Figure 1 (and rest of the paper). The findings of the work are finally drawn in terms of accumulation of anomalies. This comprehensive way to express the results, in my knowledge, has been firstly proposed by De Santis et al. 2017 (https://doi.org/10.1016/j.epsl.2016.12.037) in a study of satellite magnetic field data in occasion of the large 2015 Nepal earthquake.
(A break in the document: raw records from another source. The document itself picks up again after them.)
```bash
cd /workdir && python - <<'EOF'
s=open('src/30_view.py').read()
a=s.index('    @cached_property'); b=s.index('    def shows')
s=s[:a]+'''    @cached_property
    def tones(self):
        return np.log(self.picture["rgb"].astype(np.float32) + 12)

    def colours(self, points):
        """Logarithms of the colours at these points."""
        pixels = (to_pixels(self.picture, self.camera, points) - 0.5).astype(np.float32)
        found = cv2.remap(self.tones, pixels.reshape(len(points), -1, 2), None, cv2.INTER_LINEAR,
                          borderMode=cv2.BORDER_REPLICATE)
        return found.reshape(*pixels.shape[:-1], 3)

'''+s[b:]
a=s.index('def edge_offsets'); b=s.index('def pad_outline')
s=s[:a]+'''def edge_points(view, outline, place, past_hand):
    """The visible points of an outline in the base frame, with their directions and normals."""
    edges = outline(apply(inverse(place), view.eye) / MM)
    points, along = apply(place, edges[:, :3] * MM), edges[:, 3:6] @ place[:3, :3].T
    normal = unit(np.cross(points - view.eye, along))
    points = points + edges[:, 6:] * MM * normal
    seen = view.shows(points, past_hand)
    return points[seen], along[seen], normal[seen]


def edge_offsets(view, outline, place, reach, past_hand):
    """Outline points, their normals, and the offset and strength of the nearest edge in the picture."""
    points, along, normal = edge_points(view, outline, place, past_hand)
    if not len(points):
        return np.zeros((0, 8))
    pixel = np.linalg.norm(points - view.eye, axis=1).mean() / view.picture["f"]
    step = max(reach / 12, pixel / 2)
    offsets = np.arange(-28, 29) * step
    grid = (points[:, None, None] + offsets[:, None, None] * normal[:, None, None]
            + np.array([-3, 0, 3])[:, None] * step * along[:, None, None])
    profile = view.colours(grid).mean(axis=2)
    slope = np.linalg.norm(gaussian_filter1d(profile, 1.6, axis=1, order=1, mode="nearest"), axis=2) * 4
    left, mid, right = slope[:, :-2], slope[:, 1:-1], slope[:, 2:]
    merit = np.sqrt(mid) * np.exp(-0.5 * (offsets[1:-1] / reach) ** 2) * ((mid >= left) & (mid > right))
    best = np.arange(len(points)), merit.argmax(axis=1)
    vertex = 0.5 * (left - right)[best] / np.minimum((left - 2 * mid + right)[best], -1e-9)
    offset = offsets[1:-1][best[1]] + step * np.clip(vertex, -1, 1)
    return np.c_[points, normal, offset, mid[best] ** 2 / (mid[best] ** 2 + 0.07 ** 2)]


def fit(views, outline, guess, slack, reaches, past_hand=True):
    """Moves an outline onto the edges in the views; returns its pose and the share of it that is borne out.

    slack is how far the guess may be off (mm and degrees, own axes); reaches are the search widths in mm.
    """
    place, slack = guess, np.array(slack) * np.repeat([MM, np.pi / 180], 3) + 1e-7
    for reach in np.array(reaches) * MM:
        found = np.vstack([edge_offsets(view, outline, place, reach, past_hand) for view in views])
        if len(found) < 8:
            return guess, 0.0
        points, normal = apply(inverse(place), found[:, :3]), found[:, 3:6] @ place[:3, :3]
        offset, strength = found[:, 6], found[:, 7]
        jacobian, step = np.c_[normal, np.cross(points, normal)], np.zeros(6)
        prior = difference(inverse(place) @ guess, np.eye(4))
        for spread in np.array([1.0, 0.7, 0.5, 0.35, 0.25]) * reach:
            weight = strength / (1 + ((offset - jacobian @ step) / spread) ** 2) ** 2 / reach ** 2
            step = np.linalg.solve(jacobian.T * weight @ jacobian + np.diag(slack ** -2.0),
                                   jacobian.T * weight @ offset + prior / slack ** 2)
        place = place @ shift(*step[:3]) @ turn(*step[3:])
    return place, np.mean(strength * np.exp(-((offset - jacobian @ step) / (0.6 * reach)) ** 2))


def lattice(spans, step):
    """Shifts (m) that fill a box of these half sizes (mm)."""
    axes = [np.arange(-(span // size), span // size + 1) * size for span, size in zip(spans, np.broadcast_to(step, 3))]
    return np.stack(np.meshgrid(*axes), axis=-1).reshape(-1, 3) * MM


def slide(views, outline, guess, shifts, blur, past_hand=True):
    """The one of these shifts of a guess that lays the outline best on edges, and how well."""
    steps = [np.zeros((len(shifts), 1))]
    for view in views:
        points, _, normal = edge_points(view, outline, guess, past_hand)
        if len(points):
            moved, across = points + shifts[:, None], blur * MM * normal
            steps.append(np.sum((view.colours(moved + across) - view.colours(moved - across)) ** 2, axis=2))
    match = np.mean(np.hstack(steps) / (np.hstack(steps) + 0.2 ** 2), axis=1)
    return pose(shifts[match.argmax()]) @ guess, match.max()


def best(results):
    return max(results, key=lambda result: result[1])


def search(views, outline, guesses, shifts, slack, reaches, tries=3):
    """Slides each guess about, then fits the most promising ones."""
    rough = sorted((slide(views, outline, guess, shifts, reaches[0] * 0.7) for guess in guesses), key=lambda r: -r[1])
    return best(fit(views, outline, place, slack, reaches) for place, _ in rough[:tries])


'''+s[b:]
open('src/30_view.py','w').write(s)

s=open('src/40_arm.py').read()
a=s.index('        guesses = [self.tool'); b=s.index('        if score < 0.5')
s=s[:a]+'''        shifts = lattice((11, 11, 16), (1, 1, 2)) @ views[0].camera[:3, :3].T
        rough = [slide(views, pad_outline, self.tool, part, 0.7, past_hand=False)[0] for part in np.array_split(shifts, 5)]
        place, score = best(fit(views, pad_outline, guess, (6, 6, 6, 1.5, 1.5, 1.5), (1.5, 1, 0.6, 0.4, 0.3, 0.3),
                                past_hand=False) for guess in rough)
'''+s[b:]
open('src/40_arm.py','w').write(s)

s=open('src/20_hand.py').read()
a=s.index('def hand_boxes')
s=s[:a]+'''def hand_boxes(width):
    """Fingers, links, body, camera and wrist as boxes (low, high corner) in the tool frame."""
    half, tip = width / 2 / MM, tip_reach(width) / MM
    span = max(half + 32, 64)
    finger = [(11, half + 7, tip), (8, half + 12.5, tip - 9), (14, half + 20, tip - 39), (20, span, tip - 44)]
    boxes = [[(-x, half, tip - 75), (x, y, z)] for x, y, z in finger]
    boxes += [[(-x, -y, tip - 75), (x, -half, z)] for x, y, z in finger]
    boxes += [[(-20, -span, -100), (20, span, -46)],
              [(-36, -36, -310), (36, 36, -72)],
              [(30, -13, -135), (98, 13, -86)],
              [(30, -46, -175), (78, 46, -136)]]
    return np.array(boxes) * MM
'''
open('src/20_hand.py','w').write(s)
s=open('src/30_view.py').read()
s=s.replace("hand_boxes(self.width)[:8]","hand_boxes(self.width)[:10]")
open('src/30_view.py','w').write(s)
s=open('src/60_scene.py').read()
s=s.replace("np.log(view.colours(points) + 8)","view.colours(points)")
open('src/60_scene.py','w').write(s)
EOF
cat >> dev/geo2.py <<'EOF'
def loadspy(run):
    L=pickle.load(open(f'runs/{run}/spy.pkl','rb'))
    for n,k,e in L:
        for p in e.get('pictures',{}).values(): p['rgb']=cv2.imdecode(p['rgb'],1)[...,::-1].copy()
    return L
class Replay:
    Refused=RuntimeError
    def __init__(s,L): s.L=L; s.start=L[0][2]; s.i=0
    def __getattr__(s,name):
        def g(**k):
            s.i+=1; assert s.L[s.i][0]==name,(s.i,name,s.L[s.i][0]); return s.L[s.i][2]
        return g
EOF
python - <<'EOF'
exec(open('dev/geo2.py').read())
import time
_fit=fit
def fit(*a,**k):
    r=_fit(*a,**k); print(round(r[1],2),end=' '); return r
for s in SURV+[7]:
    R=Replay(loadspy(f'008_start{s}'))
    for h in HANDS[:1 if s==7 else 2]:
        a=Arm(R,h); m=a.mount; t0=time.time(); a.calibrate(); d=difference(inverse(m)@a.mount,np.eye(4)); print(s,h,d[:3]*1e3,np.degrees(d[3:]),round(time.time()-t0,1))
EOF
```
In that paper, it was also introduced the notation “S-shape” for the first time, as it is also used in this paper (e.g. see Figure 10 caption).
Line 175 and following. Why did you choose the window size of 7 days? How critical could this choice be?
Line 242. Are you sure that std_error is the root mean square error? From the name it looks like the standard deviation error (the two quantities are different because of a slightly different denominator).
There are section 5 (Results) and section 6 (Conclusion). What is missing is a section “Discussion”, that is partly present in section 5.
Minor points
There are several words interrupted by a “-“: e.g. “dam-age”(Line 24), “sur-face” (line 38), “phenome-non” (line 57), etc. Please join the two parts in just one.
Line 86. “two sections”: do you mean “next section”?
Line 200 (equation (9)). Which is the “sigmod” function? Is it actually “sigmoid” as introduced in the line before?
Figure 9. The numbers at the axes are too small. Please enlarge them in order to let them more visible.